Er fasste mich bei den Schultern und bedachte mich mit einem durchdringenden Blick.
Es schien sehr wichtig zu sein, auch wenn ich noch nicht die leiseste Ahnung hatte, worum es hier eigentlich ging.
"Auf Pembroke Manor. Ich sah sie nur kurz, dann war sie verschwunden. Ich habe den Butler gefragt, ob noch jemand auf dem Landhaus wohnt, jemand von dem ich nichts weiß. Aber das leugnete er..."
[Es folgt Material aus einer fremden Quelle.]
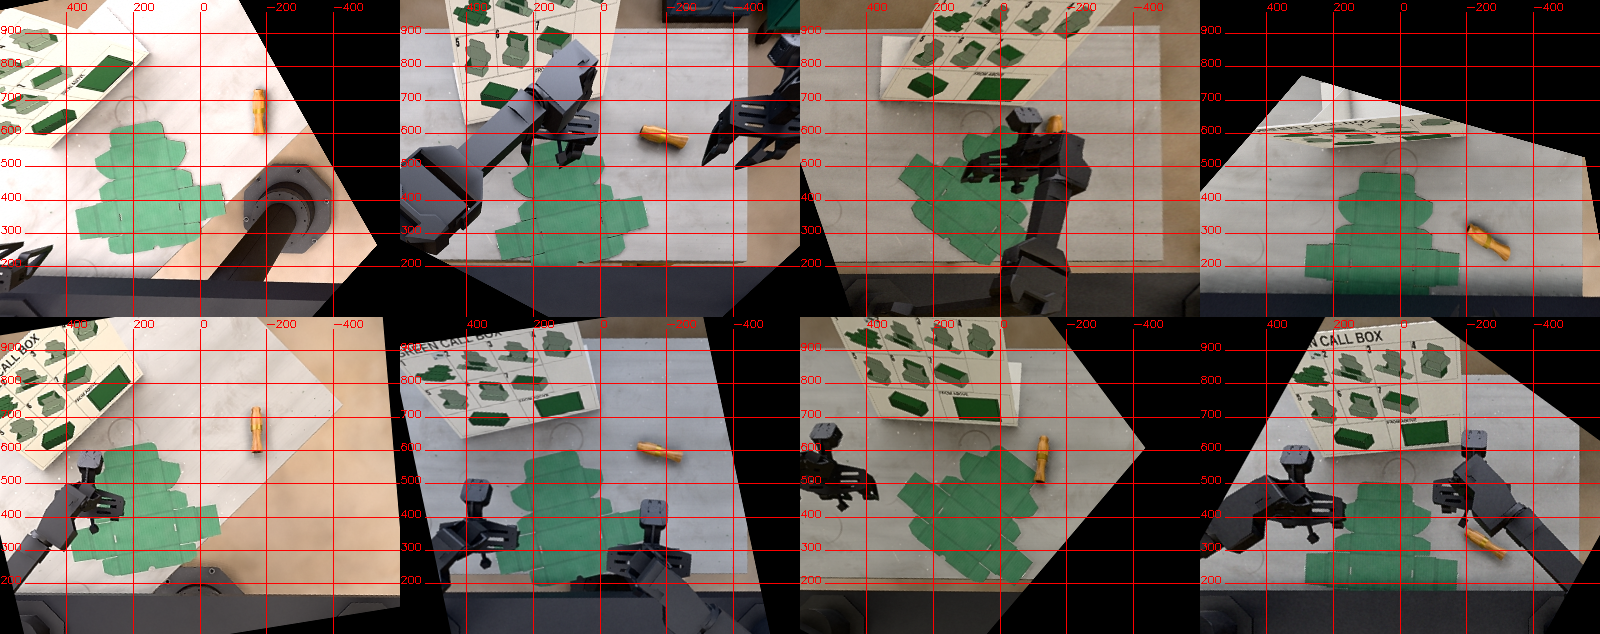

Ridley ließ mich los und blickte zur Seite. Er nickte leicht und atmete tief durch.
"Ratami...", flüsterte er leise vor sich hin - so leise, dass ich es kaum verstehen konnte.
"Was geht hier vor, Dr. Ridley? Sie scheinen etwas darüber zu wissen!", hakte ich nach.
Er sah mich an und schien innerlich abzuwägen, in wie weit er mir vertrauen konnte.
"Sie haben sie also wirklich gesehen, diese Frau?", vergewisserte er sich dann noch einmal.
"Ja", bestätigte ich und fragte dann sogleich: "Ratami - ist das ihr Name?"
Er nickte.
"Ja, das ist ihr Name."
"Und warum hat sie Gillian Carter getötet?"
"Miss Vanhelsing, ich weiß nicht, ob..."
"Sie können mir vertrauen, Dr. Ridley."
"Ich habe schlechte Erfahrungen gemacht", bekannte er dann. "Vor allem mit Leuten von der Presse."
Ich sah ihn offen an. "Was muss ich tun, um Sie in meinem Fall vom Gegenteil zu überzeugen?"
Er zuckte die Achseln. Sein Lächeln wirkte etwas ratlos.
Schließlich sagte er nach einer längeren Pause: "Zumindest soviel kann ich Ihnen zu der Sache sagen: Gillian Carter ist keineswegs die einzige, die in den letzten Jahren auf diese Weise umgekommen ist..."
"Erzählen Sie mehr darüber..."
In diesem Moment erschien Lambert vor dem Portal. Er stieg zwei Stufen hinab und lehnte lässig am Geländer, um sich eine Zigarette anzuzünden. Sein Gesicht verriet die innere Anspannung, die in ihm herrschte.
Ridley blickte kurz zu ihm hinüber und sagte dann: "Nicht jetzt, Miss Vanhelsing..."
"Aber...
"Kommen Sie morgen früh doch einfach in meine Praxis. Dann können wir uns unterhalten..."
Von der Nacht blieb mir nicht mehr allzuviel, um zu schlafen.
Ein gewisser Inspektor McEllroy kam aus Edinburgh herausgefahren. Seine Leute untersuchten Gillian Carters Schlafzimmer auf alle möglichen Spuren hin und McEllroy befragte alle Anwesenden danach, wo sie zur Tatzeit gewesen waren. Ein Alibi hatte niemand, was in Anbetracht der Tatsache, dass Mrs. Carter mitten in der Nacht gestorben war, auch nicht weiter verwundern konnte.
Als ich an der Reihe war, sprach ich den Inspektor auf das an, was ich von Ridley gehört hatte.
"Es soll bereits ähnliche Todesfälle in der Umgebung gegeben haben", erklärte ich.